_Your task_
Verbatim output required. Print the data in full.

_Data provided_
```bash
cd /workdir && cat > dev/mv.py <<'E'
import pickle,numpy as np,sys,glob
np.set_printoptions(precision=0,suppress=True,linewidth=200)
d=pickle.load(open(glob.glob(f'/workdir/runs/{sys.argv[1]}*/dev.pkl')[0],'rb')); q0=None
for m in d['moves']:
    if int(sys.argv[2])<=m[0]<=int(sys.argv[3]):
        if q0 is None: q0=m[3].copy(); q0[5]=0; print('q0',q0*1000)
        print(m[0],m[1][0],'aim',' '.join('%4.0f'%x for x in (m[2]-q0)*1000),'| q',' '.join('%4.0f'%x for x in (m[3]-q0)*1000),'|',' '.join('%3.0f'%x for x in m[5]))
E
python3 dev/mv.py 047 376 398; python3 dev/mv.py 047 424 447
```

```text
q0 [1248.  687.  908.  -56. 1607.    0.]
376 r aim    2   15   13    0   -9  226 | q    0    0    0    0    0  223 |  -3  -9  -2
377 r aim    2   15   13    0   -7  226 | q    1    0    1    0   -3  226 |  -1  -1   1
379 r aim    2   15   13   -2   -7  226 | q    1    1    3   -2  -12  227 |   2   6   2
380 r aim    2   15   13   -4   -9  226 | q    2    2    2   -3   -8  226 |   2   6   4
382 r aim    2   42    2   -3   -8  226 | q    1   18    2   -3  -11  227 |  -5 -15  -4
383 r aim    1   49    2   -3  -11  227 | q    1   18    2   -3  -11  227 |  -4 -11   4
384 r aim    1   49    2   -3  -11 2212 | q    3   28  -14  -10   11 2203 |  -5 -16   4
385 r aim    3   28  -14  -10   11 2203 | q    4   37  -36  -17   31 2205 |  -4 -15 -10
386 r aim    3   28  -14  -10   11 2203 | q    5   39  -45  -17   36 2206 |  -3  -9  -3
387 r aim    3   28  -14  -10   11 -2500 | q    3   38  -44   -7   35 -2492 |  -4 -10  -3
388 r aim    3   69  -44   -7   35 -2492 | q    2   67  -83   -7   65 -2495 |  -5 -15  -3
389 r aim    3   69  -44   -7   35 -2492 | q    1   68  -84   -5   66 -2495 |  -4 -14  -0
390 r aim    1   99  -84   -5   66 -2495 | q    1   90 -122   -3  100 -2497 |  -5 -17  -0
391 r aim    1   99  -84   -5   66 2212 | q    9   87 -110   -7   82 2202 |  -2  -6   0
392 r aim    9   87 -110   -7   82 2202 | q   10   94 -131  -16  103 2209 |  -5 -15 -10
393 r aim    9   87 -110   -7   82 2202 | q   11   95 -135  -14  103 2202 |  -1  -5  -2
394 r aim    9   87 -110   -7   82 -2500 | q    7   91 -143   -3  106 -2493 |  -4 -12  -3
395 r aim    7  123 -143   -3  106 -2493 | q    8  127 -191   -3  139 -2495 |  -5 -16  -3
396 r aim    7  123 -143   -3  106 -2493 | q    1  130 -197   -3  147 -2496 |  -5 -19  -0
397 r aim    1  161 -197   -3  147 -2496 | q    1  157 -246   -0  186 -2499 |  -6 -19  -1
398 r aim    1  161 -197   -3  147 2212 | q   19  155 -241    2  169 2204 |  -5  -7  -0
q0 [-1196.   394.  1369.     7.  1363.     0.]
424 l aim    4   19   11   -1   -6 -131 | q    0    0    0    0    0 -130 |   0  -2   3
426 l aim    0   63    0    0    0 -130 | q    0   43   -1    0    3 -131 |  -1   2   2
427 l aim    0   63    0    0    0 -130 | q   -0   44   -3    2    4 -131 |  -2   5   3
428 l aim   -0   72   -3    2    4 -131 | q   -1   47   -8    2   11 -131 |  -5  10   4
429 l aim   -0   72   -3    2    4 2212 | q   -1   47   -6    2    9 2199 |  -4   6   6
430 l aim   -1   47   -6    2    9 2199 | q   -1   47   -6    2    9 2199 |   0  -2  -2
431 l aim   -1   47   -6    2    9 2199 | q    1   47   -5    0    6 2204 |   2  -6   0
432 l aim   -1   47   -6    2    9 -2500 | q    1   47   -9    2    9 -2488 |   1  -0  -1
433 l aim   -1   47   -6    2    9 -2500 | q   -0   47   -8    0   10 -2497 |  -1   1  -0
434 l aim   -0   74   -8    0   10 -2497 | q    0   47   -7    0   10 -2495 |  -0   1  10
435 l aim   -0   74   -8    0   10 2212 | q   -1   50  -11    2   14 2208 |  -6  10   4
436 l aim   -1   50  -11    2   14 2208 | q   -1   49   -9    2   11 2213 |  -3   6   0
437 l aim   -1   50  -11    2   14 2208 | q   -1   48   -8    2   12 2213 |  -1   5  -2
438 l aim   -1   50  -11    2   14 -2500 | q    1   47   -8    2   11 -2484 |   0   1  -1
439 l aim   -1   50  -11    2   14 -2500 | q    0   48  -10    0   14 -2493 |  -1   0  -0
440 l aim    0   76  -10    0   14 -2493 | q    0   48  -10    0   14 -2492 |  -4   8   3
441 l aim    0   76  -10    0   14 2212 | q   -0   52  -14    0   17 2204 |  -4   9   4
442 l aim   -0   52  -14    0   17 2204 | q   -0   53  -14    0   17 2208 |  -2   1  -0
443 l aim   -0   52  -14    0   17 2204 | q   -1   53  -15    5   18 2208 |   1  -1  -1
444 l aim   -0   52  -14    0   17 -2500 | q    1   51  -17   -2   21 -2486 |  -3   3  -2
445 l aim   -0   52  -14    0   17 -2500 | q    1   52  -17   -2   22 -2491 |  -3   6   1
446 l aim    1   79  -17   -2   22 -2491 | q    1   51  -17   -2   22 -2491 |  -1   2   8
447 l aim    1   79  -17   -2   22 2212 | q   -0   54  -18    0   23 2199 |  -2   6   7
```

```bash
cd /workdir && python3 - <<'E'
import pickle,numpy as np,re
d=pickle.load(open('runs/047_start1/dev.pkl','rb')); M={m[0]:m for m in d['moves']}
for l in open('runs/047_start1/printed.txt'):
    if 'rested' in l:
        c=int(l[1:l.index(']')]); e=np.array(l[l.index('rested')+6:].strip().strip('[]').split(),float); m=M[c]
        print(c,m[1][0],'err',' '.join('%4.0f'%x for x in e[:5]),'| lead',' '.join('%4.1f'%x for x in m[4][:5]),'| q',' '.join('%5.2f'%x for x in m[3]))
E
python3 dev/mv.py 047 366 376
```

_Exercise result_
```bash
cd /workdir && cat > dev/mv.py <<'E'
import pickle,numpy as np,sys,glob
np.set_printoptions(precision=0,suppress=True,linewidth=200)
d=pickle.load(open(glob.glob(f'/workdir/runs/{sys.argv[1]}*/dev.pkl')[0],'rb')); q0=None
for m in d['moves']:
    if int(sys.argv[2])<=m[0]<=int(sys.argv[3]):
        if q0 is None: q0=m[3].copy(); q0[5]=0; print('q0',q0*1000)
        print(m[0],m[1][0],'aim',' '.join('%4.0f'%x for x in (m[2]-q0)*1000),'| q',' '.join('%4.0f'%x for x in (m[3]-q0)*1000),'|',' '.join('%3.0f'%x for x in m[5]))
E
python3 dev/mv.py 047 376 398; python3 dev/mv.py 047 424 447
```

```text
q0 [1248.  687.  908.  -56. 1607.    0.]
376 r aim    2   15   13    0   -9  226 | q    0    0    0    0    0  223 |  -3  -9  -2
377 r aim    2   15   13    0   -7  226 | q    1    0    1    0   -3  226 |  -1  -1   1
379 r aim    2   15   13   -2   -7  226 | q    1    1    3   -2  -12  227 |   2   6   2
380 r aim    2   15   13   -4   -9  226 | q    2    2    2   -3   -8  226 |   2   6   4
382 r aim    2   42    2   -3   -8  226 | q    1   18    2   -3  -11  227 |  -5 -15  -4
383 r aim    1   49    2   -3  -11  227 | q    1   18    2   -3  -11  227 |  -4 -11   4
384 r aim    1   49    2   -3  -11 2212 | q    3   28  -14  -10   11 2203 |  -5 -16   4
385 r aim    3   28  -14  -10   11 2203 | q    4   37  -36  -17   31 2205 |  -4 -15 -10
386 r aim    3   28  -14  -10   11 2203 | q    5   39  -45  -17   36 2206 |  -3  -9  -3
387 r aim    3   28  -14  -10   11 -2500 | q    3   38  -44   -7   35 -2492 |  -4 -10  -3
388 r aim    3   69  -44   -7   35 -2492 | q    2   67  -83   -7   65 -2495 |  -5 -15  -3
389 r aim    3   69  -44   -7   35 -2492 | q    1   68  -84   -5   66 -2495 |  -4 -14  -0
390 r aim    1   99  -84   -5   66 -2495 | q    1   90 -122   -3  100 -2497 |  -5 -17  -0
391 r aim    1   99  -84   -5   66 2212 | q    9   87 -110   -7   82 2202 |  -2  -6   0
392 r aim    9   87 -110   -7   82 2202 | q   10   94 -131  -16  103 2209 |  -5 -15 -10
393 r aim    9   87 -110   -7   82 2202 | q   11   95 -135  -14  103 2202 |  -1  -5  -2
394 r aim    9   87 -110   -7   82 -2500 | q    7   91 -143   -3  106 -2493 |  -4 -12  -3
395 r aim    7  123 -143   -3  106 -2493 | q    8  127 -191   -3  139 -2495 |  -5 -16  -3
396 r aim    7  123 -143   -3  106 -2493 | q    1  130 -197   -3  147 -2496 |  -5 -19  -0
397 r aim    1  161 -197   -3  147 -2496 | q    1  157 -246   -0  186 -2499 |  -6 -19  -1
398 r aim    1  161 -197   -3  147 2212 | q   19  155 -241    2  169 2204 |  -5  -7  -0
q0 [-1196.   394.  1369.     7.  1363.     0.]
424 l aim    4   19   11   -1   -6 -131 | q    0    0    0    0    0 -130 |   0  -2   3
426 l aim    0   63    0    0    0 -130 | q    0   43   -1    0    3 -131 |  -1   2   2
427 l aim    0   63    0    0    0 -130 | q   -0   44   -3    2    4 -131 |  -2   5   3
428 l aim   -0   72   -3    2    4 -131 | q   -1   47   -8    2   11 -131 |  -5  10   4
429 l aim   -0   72   -3    2    4 2212 | q   -1   47   -6    2    9 2199 |  -4   6   6
430 l aim   -1   47   -6    2    9 2199 | q   -1   47   -6    2    9 2199 |   0  -2  -2
431 l aim   -1   47   -6    2    9 2199 | q    1   47   -5    0    6 2204 |   2  -6   0
432 l aim   -1   47   -6    2    9 -2500 | q    1   47   -9    2    9 -2488 |   1  -0  -1
433 l aim   -1   47   -6    2    9 -2500 | q   -0   47   -8    0   10 -2497 |  -1   1  -0
434 l aim   -0   74   -8    0   10 -2497 | q    0   47   -7    0   10 -2495 |  -0   1  10
435 l aim   -0   74   -8    0   10 2212 | q   -1   50  -11    2   14 2208 |  -6  10   4
436 l aim   -1   50  -11    2   14 2208 | q   -1   49   -9    2   11 2213 |  -3   6   0
437 l aim   -1   50  -11    2   14 2208 | q   -1   48   -8    2   12 2213 |  -1   5  -2
438 l aim   -1   50  -11    2   14 -2500 | q    1   47   -8    2   11 -2484 |   0   1  -1
439 l aim   -1   50  -11    2   14 -2500 | q    0   48  -10    0   14 -2493 |  -1   0  -0
440 l aim    0   76  -10    0   14 -2493 | q    0   48  -10    0   14 -2492 |  -4   8   3
441 l aim    0   76  -10    0   14 2212 | q   -0   52  -14    0   17 2204 |  -4   9   4
442 l aim   -0   52  -14    0   17 2204 | q   -0   53  -14    0   17 2208 |  -2   1  -0
443 l aim   -0   52  -14    0   17 2204 | q   -1   53  -15    5   18 2208 |   1  -1  -1
444 l aim   -0   52  -14    0   17 -2500 | q    1   51  -17   -2   21 -2486 |  -3   3  -2
445 l aim   -0   52  -14    0   17 -2500 | q    1   52  -17   -2   22 -2491 |  -3   6   1
446 l aim    1   79  -17   -2   22 -2491 | q    1   51  -17   -2   22 -2491 |  -1   2   8
447 l aim    1   79  -17   -2   22 2212 | q   -0   54  -18    0   23 2199 |  -2   6   7
```

```bash
cd /workdir && python3 - <<'E'
import pickle,numpy as np,re
d=pickle.load(open('runs/047_start1/dev.pkl','rb')); M={m[0]:m for m in d['moves']}
for l in open('runs/047_start1/printed.txt'):
    if 'rested' in l:
        c=int(l[1:l.index(']')]); e=np.array(l[l.index('rested')+6:].strip().strip('[]').split(),float); m=M[c]
        print(c,m[1][0],'err',' '.join('%4.0f'%x for x in e[:5]),'| lead',' '.join('%4.1f'%x for x in m[4][:5]),'| q',' '.join('%5.2f'%x for x in m[3]))
E
python3 dev/mv.py 047 366 376
```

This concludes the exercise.